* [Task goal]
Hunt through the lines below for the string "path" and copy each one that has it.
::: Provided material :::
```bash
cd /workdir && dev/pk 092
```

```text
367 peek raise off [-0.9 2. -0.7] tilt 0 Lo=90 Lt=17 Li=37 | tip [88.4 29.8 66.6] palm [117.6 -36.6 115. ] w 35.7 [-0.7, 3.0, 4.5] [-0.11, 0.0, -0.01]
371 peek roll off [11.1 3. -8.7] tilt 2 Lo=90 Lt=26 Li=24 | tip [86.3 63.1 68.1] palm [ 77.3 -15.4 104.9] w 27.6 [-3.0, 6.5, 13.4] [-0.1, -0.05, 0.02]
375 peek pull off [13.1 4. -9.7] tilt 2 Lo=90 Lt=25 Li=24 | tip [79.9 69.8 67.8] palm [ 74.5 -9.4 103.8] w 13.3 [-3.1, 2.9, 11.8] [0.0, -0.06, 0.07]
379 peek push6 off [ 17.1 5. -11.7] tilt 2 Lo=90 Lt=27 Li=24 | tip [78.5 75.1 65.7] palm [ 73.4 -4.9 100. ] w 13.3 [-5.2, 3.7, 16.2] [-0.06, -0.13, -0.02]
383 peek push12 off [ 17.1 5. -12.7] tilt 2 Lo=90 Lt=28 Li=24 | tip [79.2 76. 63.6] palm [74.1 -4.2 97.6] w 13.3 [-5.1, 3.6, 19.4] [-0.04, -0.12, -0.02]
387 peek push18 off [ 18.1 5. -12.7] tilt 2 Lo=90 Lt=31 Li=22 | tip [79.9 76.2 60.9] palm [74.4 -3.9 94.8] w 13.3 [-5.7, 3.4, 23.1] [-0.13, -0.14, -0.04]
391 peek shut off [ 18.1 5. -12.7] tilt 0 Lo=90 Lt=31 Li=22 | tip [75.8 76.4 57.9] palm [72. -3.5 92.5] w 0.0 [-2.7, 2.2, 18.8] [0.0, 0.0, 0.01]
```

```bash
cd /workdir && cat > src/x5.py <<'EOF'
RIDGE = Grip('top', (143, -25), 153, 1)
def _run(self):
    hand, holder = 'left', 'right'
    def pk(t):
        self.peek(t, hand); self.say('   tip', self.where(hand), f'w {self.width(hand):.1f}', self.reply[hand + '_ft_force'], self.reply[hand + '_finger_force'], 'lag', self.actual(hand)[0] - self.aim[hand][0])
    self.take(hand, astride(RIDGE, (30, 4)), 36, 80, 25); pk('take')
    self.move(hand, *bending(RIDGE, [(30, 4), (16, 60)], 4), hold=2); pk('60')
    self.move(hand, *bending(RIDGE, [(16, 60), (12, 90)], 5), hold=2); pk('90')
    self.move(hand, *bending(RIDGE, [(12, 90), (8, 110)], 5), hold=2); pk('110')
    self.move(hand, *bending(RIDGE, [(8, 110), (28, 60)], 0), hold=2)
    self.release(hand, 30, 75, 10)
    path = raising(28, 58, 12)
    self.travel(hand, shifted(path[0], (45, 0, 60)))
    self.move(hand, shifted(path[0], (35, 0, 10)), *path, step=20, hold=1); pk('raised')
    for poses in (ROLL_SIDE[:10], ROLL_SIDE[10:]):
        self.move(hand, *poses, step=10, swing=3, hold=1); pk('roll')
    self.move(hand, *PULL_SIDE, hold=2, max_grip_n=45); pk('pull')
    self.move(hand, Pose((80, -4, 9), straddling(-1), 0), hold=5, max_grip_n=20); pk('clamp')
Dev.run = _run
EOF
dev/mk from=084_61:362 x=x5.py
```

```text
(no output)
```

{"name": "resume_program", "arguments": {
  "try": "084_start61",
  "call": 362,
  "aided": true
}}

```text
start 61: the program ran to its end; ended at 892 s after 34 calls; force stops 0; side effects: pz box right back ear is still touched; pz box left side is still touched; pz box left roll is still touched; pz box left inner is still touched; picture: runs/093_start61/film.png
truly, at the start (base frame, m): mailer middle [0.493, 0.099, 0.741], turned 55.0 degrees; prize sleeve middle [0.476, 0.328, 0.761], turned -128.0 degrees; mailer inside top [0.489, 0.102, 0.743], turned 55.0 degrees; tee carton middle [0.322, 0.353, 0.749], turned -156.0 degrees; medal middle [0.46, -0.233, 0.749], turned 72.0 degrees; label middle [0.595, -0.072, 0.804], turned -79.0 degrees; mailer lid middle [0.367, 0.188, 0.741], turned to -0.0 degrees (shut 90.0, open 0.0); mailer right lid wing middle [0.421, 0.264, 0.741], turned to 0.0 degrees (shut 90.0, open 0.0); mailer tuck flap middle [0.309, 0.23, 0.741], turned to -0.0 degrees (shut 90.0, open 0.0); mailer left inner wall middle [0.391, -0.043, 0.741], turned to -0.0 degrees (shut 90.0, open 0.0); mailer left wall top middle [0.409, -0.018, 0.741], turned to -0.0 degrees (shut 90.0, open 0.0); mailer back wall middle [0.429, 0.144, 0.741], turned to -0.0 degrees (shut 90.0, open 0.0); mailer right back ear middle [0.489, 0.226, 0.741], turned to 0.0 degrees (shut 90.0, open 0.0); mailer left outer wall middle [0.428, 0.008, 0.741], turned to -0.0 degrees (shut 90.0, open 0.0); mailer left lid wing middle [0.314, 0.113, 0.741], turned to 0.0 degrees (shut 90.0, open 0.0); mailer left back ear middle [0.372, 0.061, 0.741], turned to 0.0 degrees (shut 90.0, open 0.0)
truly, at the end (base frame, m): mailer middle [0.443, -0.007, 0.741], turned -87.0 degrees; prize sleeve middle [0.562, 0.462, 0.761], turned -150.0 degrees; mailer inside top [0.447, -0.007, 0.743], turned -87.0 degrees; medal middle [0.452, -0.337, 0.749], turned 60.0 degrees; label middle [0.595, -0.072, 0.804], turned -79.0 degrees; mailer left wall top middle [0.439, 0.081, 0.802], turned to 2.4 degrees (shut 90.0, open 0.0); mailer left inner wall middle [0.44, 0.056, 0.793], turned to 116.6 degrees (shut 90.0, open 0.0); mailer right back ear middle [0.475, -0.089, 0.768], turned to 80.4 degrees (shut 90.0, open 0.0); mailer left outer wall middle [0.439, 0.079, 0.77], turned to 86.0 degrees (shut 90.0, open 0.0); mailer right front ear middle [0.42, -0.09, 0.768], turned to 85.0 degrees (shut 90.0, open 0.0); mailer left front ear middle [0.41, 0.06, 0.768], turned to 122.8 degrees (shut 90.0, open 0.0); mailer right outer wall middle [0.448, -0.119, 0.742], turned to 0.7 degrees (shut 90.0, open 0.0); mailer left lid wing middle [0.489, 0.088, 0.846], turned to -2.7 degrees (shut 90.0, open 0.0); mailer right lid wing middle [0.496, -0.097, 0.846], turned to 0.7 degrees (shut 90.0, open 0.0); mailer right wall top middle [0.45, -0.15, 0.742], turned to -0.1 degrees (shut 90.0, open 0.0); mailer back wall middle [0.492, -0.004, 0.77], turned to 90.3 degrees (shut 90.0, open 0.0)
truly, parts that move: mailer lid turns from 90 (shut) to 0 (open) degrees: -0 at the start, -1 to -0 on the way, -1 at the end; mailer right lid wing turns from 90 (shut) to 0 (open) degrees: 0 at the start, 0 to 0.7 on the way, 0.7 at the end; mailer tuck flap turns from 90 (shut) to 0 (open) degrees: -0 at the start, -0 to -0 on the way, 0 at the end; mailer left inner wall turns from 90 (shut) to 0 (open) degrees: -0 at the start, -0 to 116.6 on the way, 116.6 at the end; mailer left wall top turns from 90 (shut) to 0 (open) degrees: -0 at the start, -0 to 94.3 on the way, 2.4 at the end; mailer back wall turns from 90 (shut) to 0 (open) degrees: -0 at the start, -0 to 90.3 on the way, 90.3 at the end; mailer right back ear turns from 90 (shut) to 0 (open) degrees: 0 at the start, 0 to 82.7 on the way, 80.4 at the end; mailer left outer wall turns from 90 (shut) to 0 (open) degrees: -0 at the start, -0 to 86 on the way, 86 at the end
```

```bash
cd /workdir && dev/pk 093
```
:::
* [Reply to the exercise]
    path = raising(28, 58, 12)
    self.travel(hand, shifted(path[0], (45, 0, 60)))
    self.move(hand, shifted(path[0], (35, 0, 10)), *path, step=20, hold=1); pk('raised')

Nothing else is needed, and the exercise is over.